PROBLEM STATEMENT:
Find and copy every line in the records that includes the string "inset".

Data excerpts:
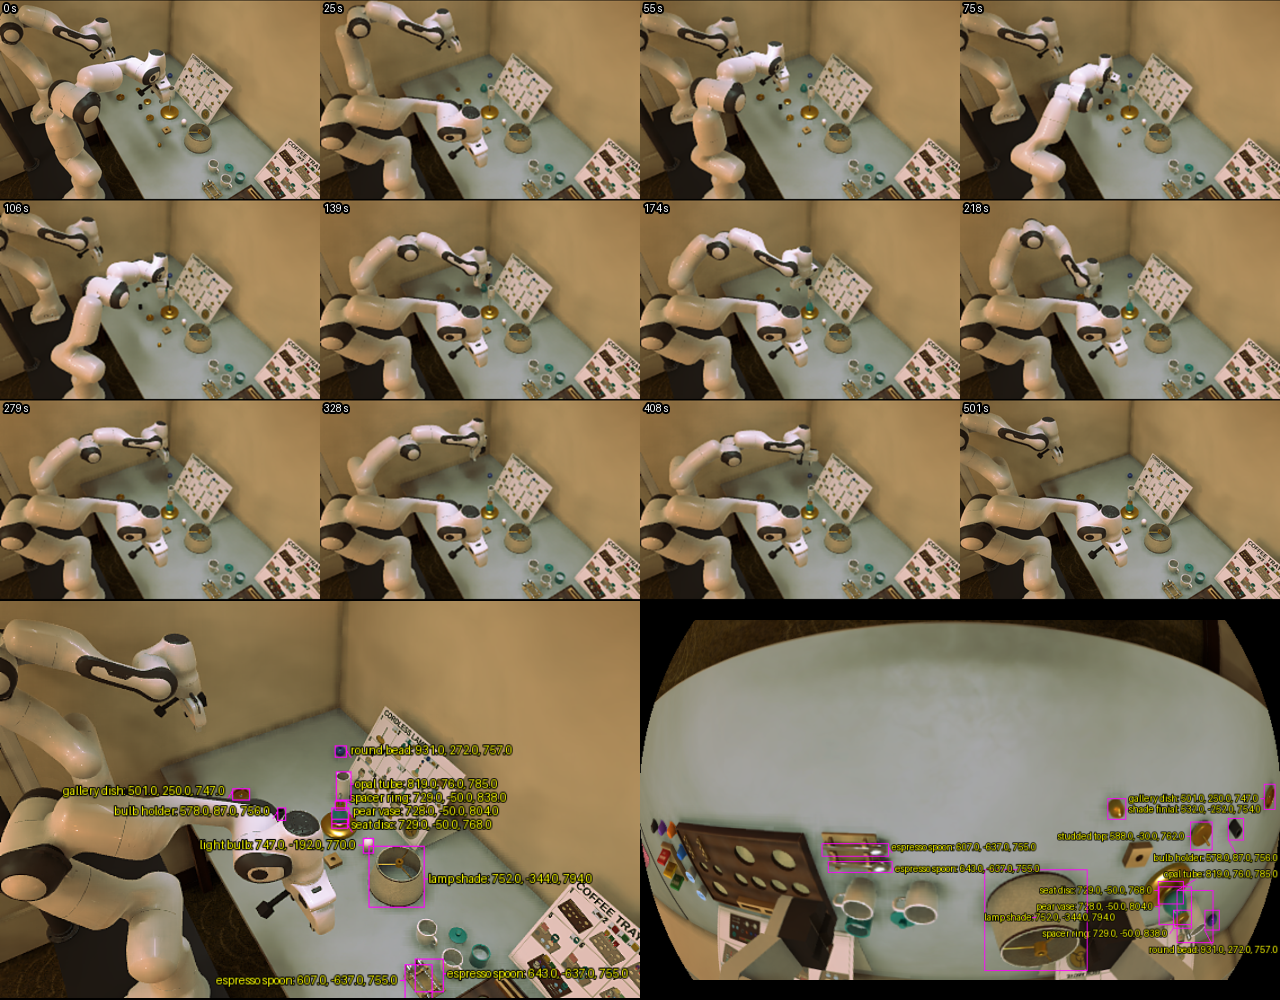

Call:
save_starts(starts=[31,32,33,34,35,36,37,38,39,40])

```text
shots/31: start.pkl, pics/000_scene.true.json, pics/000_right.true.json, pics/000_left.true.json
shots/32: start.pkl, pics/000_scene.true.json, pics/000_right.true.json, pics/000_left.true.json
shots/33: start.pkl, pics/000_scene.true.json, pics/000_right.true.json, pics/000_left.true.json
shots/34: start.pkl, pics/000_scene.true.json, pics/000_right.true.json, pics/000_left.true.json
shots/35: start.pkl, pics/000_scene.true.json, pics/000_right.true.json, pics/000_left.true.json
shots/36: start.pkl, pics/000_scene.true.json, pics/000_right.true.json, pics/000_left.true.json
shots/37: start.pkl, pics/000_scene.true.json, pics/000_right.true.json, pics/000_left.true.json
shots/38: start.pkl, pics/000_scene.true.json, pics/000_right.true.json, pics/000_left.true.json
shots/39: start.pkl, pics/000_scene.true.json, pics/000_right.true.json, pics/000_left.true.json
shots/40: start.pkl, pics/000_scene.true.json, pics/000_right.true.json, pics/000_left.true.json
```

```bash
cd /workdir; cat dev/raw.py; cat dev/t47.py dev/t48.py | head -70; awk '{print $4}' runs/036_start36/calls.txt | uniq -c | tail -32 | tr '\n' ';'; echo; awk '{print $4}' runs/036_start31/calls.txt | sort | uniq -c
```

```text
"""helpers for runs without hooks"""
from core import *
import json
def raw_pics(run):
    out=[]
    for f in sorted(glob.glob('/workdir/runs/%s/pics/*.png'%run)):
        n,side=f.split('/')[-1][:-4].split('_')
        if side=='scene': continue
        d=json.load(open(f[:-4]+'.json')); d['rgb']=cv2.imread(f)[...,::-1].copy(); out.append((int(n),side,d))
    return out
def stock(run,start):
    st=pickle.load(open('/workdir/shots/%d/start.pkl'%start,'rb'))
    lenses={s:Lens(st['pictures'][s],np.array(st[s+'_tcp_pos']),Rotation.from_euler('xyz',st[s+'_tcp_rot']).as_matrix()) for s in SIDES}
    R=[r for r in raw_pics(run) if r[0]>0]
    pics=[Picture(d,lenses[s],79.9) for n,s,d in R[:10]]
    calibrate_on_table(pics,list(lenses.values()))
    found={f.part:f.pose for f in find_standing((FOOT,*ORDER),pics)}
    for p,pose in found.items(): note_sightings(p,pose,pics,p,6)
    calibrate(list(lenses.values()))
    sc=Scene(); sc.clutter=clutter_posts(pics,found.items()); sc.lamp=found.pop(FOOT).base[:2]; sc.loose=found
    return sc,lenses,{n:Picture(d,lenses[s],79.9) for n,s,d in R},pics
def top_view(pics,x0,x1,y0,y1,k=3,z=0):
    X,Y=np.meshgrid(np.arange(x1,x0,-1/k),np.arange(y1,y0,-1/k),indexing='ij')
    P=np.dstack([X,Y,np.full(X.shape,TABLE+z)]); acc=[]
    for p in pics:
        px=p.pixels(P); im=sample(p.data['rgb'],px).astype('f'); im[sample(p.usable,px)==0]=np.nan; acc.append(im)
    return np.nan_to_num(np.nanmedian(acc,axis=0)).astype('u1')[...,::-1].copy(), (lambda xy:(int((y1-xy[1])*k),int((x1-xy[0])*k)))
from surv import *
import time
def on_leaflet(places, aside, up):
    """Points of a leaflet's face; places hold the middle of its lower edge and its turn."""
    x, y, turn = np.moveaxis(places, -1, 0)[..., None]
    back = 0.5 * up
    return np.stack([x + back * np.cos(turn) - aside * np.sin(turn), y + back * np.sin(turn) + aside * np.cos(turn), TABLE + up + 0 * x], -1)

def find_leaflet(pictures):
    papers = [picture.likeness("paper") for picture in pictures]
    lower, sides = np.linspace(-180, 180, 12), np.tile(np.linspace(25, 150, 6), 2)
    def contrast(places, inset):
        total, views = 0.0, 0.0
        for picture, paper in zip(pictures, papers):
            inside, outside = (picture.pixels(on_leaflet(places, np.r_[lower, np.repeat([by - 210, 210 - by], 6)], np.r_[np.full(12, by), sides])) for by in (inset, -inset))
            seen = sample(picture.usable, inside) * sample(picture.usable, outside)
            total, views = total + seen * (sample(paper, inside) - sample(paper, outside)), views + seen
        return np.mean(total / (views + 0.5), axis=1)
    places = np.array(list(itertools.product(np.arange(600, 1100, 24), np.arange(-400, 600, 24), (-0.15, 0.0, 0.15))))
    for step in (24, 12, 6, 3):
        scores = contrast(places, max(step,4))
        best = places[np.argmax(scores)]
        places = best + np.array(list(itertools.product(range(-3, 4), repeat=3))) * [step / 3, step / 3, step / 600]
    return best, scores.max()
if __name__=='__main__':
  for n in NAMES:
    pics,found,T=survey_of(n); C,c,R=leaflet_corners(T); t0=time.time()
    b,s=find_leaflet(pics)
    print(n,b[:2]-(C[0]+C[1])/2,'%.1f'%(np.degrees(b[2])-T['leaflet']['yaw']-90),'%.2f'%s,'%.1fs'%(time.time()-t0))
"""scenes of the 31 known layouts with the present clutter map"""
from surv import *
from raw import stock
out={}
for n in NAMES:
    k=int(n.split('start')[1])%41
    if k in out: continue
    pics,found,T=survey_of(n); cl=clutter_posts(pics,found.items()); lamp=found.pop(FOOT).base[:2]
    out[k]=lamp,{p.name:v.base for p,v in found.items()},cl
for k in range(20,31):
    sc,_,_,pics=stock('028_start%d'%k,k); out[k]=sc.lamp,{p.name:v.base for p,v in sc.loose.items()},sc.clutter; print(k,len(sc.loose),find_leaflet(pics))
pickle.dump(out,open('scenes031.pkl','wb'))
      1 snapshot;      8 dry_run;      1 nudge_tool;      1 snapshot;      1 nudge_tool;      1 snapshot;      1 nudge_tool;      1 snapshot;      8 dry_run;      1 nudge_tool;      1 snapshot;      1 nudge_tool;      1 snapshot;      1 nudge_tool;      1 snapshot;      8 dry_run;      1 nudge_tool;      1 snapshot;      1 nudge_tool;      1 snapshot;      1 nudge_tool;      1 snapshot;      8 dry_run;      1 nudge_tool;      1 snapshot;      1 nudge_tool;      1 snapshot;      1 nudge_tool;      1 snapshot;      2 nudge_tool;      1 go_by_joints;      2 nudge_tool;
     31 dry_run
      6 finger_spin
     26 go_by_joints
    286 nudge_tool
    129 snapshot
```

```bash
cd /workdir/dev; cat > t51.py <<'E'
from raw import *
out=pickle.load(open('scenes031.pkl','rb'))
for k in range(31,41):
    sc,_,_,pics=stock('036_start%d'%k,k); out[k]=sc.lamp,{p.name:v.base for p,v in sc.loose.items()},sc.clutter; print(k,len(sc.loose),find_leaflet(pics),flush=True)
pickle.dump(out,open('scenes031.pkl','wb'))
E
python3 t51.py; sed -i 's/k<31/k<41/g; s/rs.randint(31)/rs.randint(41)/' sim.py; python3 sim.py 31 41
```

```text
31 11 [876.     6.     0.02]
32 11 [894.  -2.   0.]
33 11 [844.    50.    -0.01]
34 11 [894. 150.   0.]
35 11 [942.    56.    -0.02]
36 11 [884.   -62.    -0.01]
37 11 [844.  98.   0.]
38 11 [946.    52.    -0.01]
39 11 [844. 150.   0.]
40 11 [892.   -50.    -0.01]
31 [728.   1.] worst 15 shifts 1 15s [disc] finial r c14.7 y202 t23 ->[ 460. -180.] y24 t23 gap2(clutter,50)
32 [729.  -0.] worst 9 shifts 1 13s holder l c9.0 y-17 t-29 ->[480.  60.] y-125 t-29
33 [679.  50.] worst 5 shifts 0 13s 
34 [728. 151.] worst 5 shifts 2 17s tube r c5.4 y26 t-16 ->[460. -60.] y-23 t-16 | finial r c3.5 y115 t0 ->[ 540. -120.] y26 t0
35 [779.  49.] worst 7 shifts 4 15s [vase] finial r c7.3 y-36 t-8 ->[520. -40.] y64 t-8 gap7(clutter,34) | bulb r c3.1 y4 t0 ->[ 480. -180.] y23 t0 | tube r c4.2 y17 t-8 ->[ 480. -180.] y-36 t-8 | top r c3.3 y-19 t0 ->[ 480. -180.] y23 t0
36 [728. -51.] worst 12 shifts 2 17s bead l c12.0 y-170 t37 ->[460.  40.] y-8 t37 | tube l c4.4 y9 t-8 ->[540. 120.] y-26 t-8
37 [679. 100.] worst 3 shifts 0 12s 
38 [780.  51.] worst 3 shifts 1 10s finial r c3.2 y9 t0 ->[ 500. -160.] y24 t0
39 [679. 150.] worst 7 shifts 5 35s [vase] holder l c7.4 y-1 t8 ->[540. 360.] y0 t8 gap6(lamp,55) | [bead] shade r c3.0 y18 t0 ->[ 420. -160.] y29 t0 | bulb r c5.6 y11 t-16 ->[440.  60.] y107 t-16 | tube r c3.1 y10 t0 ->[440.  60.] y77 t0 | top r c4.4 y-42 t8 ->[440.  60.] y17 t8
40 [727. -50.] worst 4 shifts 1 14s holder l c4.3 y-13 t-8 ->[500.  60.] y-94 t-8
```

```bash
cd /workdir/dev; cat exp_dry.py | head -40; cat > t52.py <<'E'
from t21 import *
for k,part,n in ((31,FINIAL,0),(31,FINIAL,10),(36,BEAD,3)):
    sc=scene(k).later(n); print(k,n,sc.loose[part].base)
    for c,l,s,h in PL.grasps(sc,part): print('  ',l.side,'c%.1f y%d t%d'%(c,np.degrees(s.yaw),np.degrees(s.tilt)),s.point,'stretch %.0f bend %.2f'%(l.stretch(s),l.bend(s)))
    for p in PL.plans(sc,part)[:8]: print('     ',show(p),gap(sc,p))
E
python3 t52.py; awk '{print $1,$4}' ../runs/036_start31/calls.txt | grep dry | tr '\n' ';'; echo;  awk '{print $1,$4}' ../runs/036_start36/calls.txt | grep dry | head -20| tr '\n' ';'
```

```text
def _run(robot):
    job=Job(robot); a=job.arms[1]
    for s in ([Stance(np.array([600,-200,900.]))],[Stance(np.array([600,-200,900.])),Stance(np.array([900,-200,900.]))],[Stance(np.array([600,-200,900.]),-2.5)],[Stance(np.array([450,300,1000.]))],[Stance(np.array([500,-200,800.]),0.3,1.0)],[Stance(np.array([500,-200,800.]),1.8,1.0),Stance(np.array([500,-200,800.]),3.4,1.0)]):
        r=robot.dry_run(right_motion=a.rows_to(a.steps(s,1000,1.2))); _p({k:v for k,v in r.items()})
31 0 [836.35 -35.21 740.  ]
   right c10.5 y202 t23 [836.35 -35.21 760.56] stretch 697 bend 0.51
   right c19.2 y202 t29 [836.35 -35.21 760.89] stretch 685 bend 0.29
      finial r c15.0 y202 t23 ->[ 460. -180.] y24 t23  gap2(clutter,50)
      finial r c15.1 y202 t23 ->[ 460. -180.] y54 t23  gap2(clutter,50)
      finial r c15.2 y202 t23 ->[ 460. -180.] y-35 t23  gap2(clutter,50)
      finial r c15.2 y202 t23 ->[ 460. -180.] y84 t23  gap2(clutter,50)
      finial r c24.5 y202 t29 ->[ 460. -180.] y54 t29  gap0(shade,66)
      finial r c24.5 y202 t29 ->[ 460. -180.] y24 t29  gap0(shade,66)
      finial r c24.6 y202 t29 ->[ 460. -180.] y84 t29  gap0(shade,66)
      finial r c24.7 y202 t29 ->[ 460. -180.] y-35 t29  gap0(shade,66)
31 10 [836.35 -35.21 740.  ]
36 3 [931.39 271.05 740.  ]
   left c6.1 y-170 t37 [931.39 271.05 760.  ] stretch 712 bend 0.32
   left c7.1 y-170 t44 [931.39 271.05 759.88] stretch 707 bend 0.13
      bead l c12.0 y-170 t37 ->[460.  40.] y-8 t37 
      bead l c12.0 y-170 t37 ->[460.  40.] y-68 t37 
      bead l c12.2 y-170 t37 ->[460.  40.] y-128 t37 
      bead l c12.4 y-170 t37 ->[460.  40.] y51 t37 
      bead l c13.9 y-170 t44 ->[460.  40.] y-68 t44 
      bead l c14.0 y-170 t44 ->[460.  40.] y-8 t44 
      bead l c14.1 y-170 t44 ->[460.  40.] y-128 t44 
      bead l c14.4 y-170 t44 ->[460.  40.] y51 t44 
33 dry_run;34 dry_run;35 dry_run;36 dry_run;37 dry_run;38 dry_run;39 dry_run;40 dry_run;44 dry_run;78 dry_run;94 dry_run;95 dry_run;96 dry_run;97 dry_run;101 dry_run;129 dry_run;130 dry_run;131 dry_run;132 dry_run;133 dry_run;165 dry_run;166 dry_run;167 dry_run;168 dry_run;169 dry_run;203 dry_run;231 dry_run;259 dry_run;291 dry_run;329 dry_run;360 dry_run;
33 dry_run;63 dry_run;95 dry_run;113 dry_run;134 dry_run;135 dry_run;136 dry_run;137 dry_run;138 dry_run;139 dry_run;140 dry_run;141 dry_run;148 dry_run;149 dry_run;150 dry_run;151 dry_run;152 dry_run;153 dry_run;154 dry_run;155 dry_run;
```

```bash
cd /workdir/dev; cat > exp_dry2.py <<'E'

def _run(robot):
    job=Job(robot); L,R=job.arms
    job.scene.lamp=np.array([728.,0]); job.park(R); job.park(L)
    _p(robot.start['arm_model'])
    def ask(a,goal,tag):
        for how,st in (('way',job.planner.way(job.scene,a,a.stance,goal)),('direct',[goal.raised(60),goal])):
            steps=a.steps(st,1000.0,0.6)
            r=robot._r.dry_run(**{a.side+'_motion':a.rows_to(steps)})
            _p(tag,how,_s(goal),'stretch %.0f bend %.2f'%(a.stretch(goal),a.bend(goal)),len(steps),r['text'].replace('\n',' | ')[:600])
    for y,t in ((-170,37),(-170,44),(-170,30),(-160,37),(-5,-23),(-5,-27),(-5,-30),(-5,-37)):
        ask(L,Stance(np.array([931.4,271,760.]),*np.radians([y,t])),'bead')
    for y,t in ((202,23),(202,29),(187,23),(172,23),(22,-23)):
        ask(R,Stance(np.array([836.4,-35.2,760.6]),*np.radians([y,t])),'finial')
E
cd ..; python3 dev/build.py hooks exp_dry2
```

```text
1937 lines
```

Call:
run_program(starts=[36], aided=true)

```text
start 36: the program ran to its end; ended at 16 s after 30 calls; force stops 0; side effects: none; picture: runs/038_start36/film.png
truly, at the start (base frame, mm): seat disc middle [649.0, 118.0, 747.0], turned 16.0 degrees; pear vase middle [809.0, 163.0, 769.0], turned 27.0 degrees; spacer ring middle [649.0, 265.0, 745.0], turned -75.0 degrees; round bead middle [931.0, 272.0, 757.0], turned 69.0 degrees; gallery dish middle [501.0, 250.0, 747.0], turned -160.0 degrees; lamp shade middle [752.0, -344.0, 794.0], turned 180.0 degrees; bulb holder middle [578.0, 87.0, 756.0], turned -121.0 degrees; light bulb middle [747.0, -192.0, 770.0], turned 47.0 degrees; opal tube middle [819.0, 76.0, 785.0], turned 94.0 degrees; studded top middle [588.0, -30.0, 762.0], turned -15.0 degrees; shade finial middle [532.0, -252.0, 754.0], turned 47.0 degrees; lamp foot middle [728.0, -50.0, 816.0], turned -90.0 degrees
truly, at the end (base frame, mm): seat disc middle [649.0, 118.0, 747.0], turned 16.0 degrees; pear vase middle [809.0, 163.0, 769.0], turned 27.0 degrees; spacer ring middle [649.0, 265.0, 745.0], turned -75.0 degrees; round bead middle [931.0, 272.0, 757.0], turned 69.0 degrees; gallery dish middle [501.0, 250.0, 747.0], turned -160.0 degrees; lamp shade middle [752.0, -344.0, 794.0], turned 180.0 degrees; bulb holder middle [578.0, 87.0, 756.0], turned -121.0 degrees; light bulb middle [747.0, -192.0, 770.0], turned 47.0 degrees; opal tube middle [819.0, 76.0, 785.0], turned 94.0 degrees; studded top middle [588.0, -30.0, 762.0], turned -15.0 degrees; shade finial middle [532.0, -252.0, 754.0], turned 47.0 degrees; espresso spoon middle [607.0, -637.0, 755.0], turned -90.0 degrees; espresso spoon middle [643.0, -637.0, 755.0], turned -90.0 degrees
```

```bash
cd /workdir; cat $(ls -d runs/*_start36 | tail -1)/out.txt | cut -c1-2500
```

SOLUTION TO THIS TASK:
    def contrast(places, inset):
            inside, outside = (picture.pixels(on_leaflet(places, np.r_[lower, np.repeat([by - 210, 210 - by], 6)], np.r_[np.full(12, by), sides])) for by in (inset, -inset))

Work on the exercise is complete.